Google Gemini is Google’s multimodal AI system integrated across Google Workspace. It supports drafting, summarizing, idea generation, and day-to-day instructional efficiency.
Works natively inside Google Workspace tools
Strong document summarization and ideation capabilities
Supports multimodal inputs (text, images, files)
Secure when used with school accounts
Login here with your Carroll Google account.
Upcoming Trainings
February 6: Intro to Gemini, NotebookLM, and MagicSchool
March 6: Project Showcase w/ Gems and Notebooks
Teachers often have a single article or text that is too complex for some students and too simple for others. Gemini can instantly rewrite text to match different reading levels while keeping the core information the same.
How to do it: Paste an article, historical source, or scientific explanation into Gemini.
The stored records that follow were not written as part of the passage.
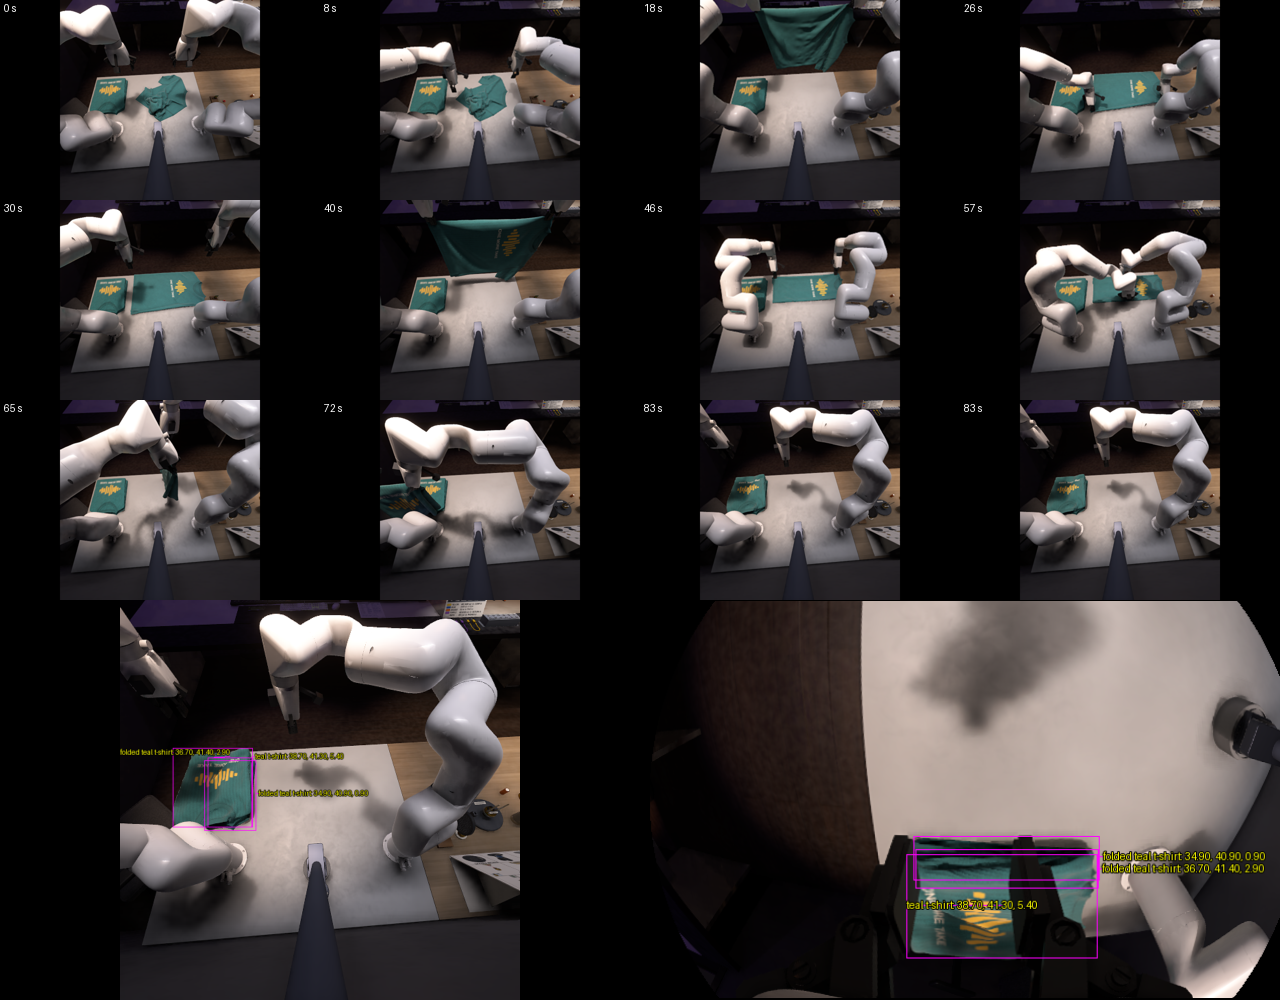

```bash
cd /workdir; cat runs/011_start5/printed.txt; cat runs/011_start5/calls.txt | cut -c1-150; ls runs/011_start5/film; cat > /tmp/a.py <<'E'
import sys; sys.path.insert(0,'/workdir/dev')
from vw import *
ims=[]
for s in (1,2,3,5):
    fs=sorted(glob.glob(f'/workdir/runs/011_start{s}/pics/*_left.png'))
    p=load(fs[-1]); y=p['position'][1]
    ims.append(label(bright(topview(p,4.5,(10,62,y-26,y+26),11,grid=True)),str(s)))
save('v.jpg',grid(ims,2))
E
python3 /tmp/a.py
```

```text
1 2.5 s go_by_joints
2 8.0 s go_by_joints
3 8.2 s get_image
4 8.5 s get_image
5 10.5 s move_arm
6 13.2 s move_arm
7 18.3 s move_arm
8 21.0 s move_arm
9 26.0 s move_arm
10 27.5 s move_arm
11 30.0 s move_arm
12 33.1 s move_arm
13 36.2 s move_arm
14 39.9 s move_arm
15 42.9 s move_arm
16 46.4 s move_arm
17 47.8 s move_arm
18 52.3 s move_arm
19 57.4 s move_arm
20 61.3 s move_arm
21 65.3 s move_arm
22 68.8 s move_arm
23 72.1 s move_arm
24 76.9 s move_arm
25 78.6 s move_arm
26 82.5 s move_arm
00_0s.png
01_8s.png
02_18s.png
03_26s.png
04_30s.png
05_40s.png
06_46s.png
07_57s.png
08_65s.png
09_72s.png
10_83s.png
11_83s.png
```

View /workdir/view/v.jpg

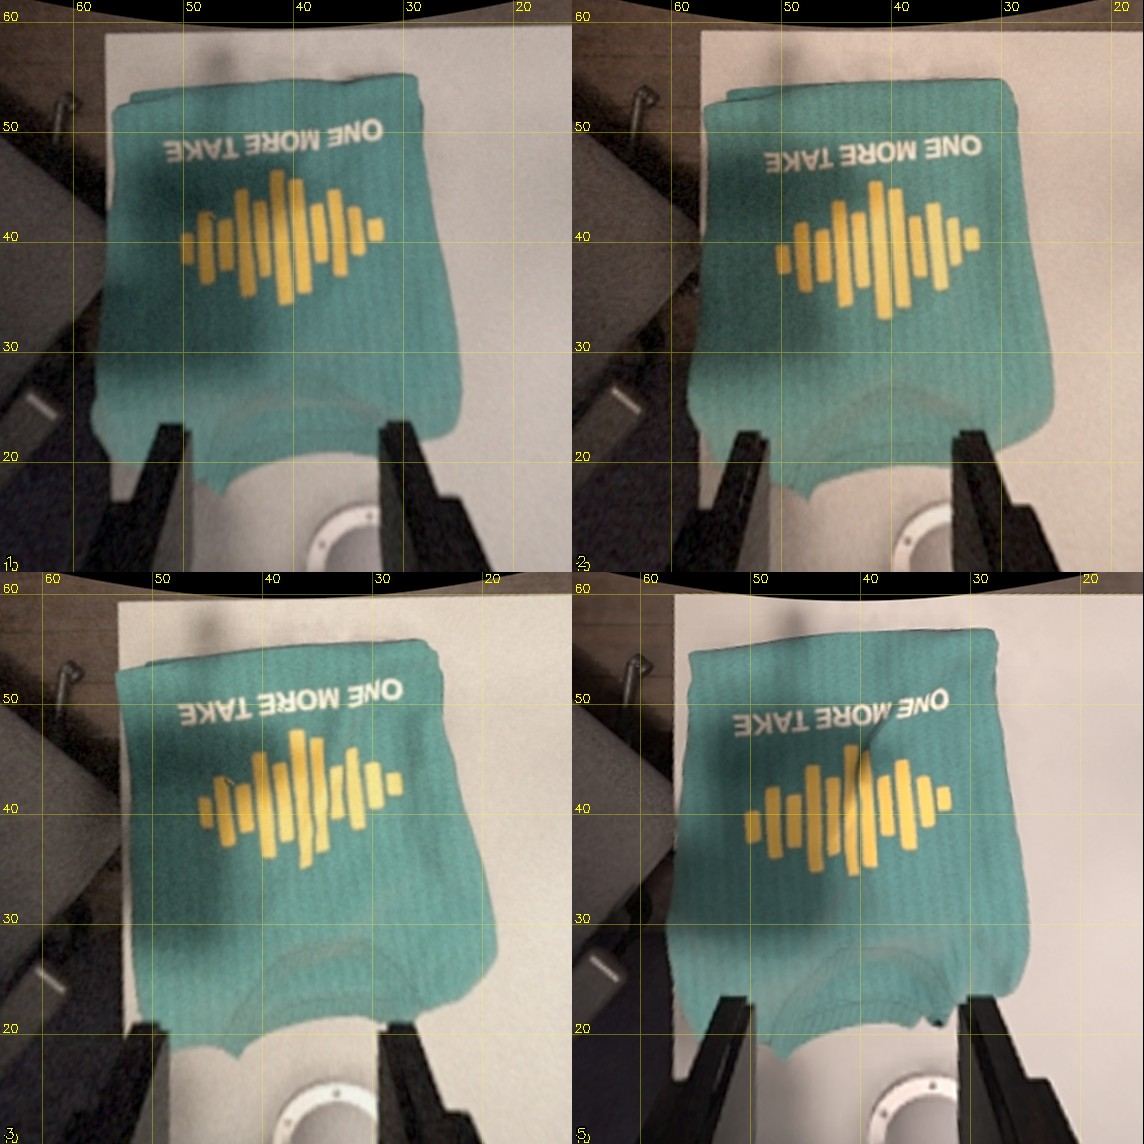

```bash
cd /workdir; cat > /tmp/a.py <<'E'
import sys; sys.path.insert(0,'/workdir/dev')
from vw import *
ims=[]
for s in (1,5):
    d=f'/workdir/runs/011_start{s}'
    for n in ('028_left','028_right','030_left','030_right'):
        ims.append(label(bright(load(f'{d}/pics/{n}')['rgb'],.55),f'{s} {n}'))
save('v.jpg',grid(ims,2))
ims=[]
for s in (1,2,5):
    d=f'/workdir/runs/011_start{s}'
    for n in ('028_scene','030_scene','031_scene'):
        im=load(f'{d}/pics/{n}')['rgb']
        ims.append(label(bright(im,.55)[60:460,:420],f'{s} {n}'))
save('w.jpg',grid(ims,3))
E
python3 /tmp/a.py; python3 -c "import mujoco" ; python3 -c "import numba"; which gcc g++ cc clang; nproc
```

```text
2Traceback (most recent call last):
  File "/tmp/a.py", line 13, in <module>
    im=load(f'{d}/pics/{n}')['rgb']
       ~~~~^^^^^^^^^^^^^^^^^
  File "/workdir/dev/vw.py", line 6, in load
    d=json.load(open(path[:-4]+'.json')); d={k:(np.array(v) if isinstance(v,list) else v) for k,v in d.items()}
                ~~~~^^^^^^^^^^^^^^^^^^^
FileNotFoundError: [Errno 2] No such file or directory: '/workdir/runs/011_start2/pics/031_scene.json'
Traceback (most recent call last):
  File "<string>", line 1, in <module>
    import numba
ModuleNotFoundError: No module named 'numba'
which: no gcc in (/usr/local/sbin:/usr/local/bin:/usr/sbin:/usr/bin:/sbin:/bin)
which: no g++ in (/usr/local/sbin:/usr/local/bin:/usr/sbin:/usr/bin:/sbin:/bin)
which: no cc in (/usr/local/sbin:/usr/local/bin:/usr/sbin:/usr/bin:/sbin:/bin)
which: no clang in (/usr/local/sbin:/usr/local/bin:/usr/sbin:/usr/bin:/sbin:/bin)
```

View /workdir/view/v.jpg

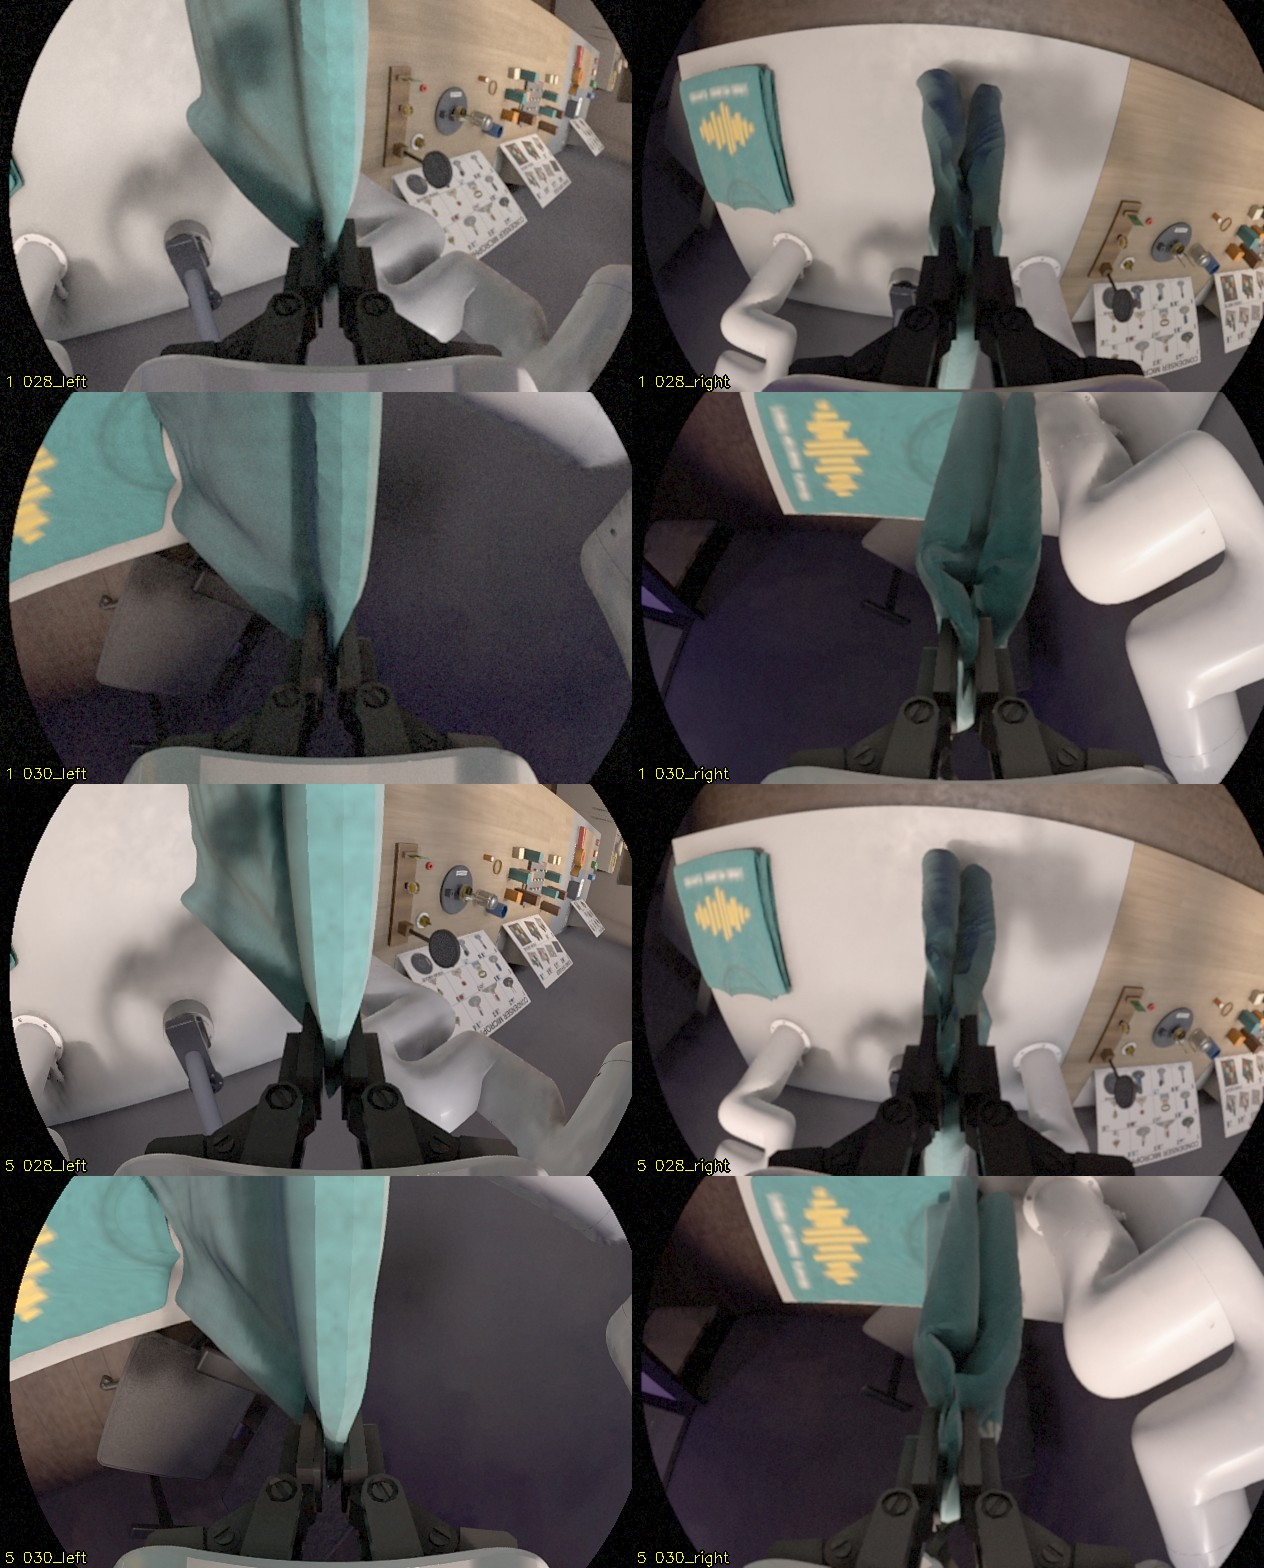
Example Prompt: "Rewrite the text below about the Water Cycle for a 3rd-grade reading level. Then, rewrite the same text again for an 8th-grade reading level. Keep the key vocabulary terms (evaporation, condensation, precipitation) in both versions."
Creating detailed rubrics from scratch is tedious. Gemini can generate professional rubrics formatted for immediate use and can even suggest constructive feedback comments for common student errors.
How to do it: Describe the assignment and the criteria you want to assess.
Example Prompt: "Create a grading rubric for a 9th-grade persuasive essay on climate change. It should be on a 4-point scale (Exceeds, Meets, Approaching, Below Standard). Include categories for: Thesis Statement, Use of Evidence, Organization, and Grammar. Put it in a table format."
Sometimes the hardest part of a lesson is getting students interested in the first 5 minutes. Gemini is excellent at brainstorming creative "hooks" or real-world analogies to explain abstract concepts.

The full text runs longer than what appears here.